Mata biru itu bergulir kearah ku, tatapan kami terkunci di satu titik, lalu hening.

"Pffftt... ,"Senyum Der terbentuk, "kau lucu sekali nona, tapi simpan saja simpatimu itu. Aku sudah terbiasa."

Kutarik kembali tanganku dengan kasar, kesal.  Diberi hati pun makhluk ini tetap menyebalkan!

"Kau ini manusia, luka tetaplah luka tak peduli kau terbiasa atau tidak, sakit itu pasti ada," cibirku sembari memunggungi Der, tak peduli lagi apa yang akan dilakukan pemuda itu.

Hening...

Detik demi detik berlalu menjadi menit dan menit beralih menjadi jam, entah sudah berapa lama mata ini terpejam, namun rasa kantuk tak kembali membuat ku menggeram kesal karena belum juga terbawa ke alam mimpi.

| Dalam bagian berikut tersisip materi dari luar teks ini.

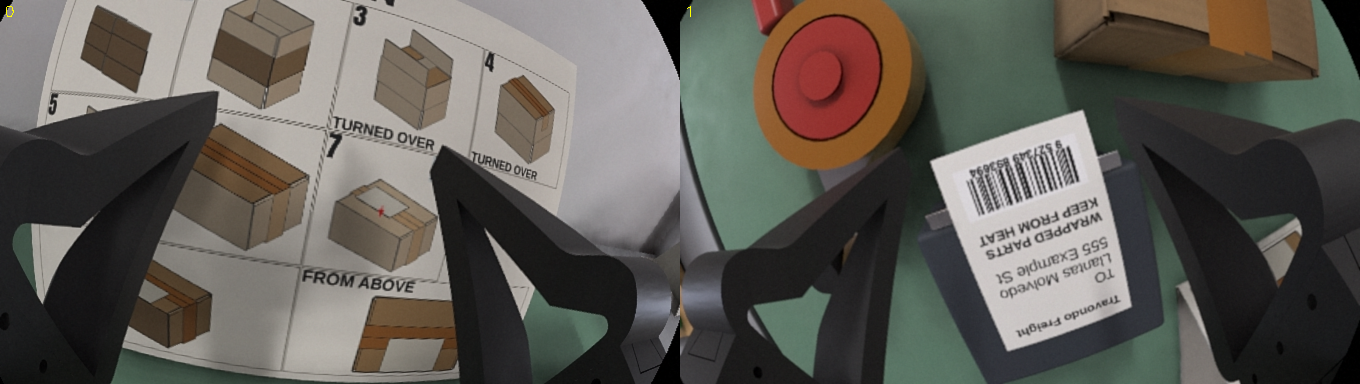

Belum lagi rasa maluku yang belum hilang saat kejadian sial di ruang tidur sang Duke masih terngiang-ngiang dikepala ku.

Sial memang.

"Guru tak pernah membencimu," ucap Derrick tiba-tiba memecahkan keheningan, sekaligus pikiran ku yang  kusut,  "ia hanya tak bisa mengungkapkannya dengan benar karena masih terjebak rasa penyesalan."

"Jujur saja aku iri padamu, nona, kau memiliki keluarga yang bisa dibilang tak utuh namun mereka masih bisa dianggap keluarga, daripada aku dikelilingi orang yang tak layak disebut keluarga."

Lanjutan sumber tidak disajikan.